Potensi wisata maleo juga direspons dengan membuat kelompok usaha kuliner, homestay, dan pelatihan pemandu wisata. Semua didorong TNBNW demi relasi positif warga dengan area konservasi.
Menurut Agung Triono, di Dumoga Timur, kecamatan dua suaka maleo, area hutan konservasi TNBNW langsung berbatasan dengan area penggunaan lain (APL) masyarakat, seperti perkebunan dan tambang. Akibatnya, kerap ada perambahan.
”Tugas pokok dan fungsi kami sebenarnya konservasi. Namun, karena cakupan area luas sekali, kami tidak bisa sendirian. Pelibatan masyarakat dengan mengubah merambah hutan ke kegiatan ekonomi lain. Salah satunya mengembangkan ekowisata,” katanya. Upaya konservasi maleo dan habitatnya diyakini berhasil jika masyarakat paham. Warga desa dilatih menjadi pemandu dan pengelola wisata.
Dengan begitu, alam memberi manfaat ekonomi bagi warga. ”Tujuan besar kami menjadikan masyarakat pengelola wisata keberadaan maleo. Karena itu, mereka harus juga menjadi subyek konservasi, harus dilibatkan dalam perencanaan dan eksekusinya,” ujar Agung.

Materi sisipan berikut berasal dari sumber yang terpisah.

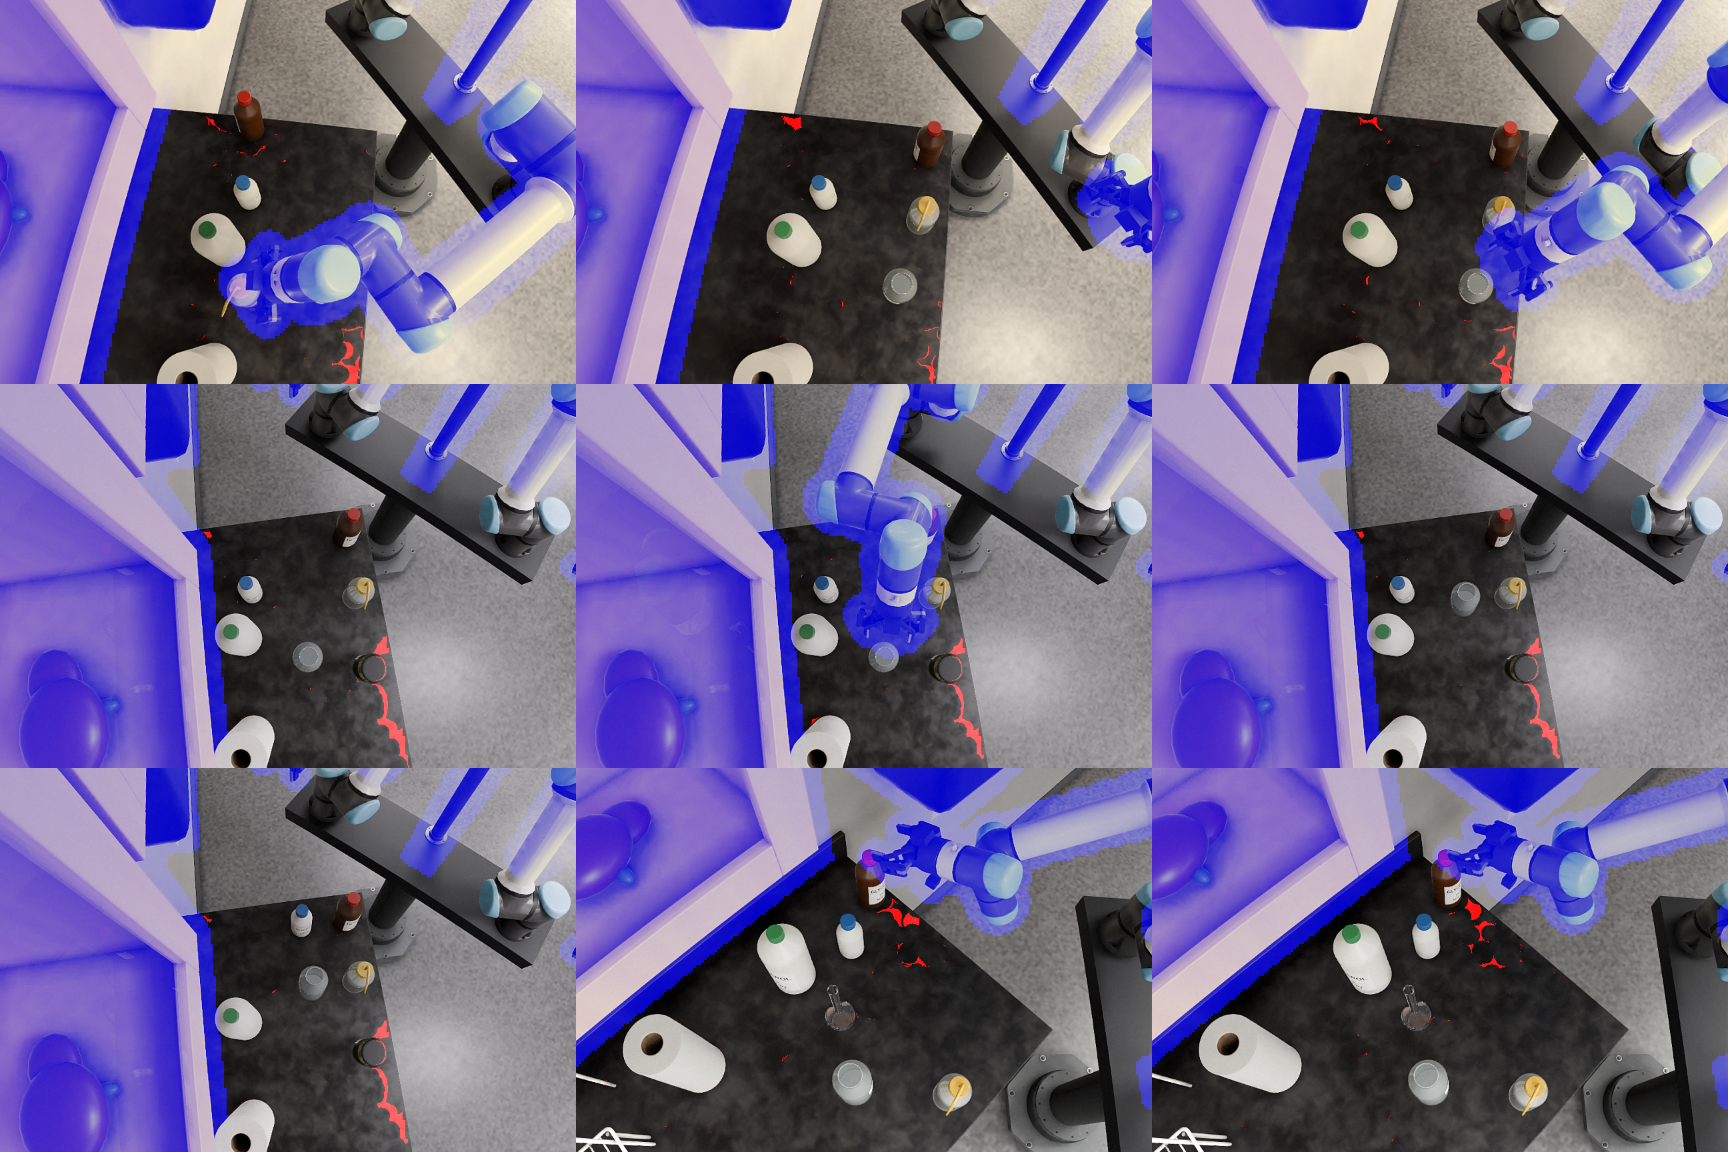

Hingga akhir 2018, 13 desa di sekitar TNBNW dibina mengembangkan ekowisata. Ekosistem wisata dibentuk, mulai dari pemandu, kelompok kuliner, homestay, hingga oleh-oleh. Menurut Agung, lembaga seperti dinas pariwisata serta dinas koperasi dan UMKM perlu berkolaborasi mengembangkan apa yang dimulai TNBNW.
”Tantangannya perbedaan perspektif pariwisata. Kami ingin jadi ecotourism, tetapi perspektif pemerintah mass tourism. Maleo memang jadi daya tarik, tetapi daya tahan alam perlu dijaga. Jangan sampai seperti terumbu karang di Taman Laut Bunaken (Manado) yang rusak karena kunjungan berlebihan,” kata Agung.
Maleo tidak hanya unik, tetapi juga kisah satwa endemik Sulawesi. Jika pemerintah serius, kesejahteraan masyarakat pun terungkit.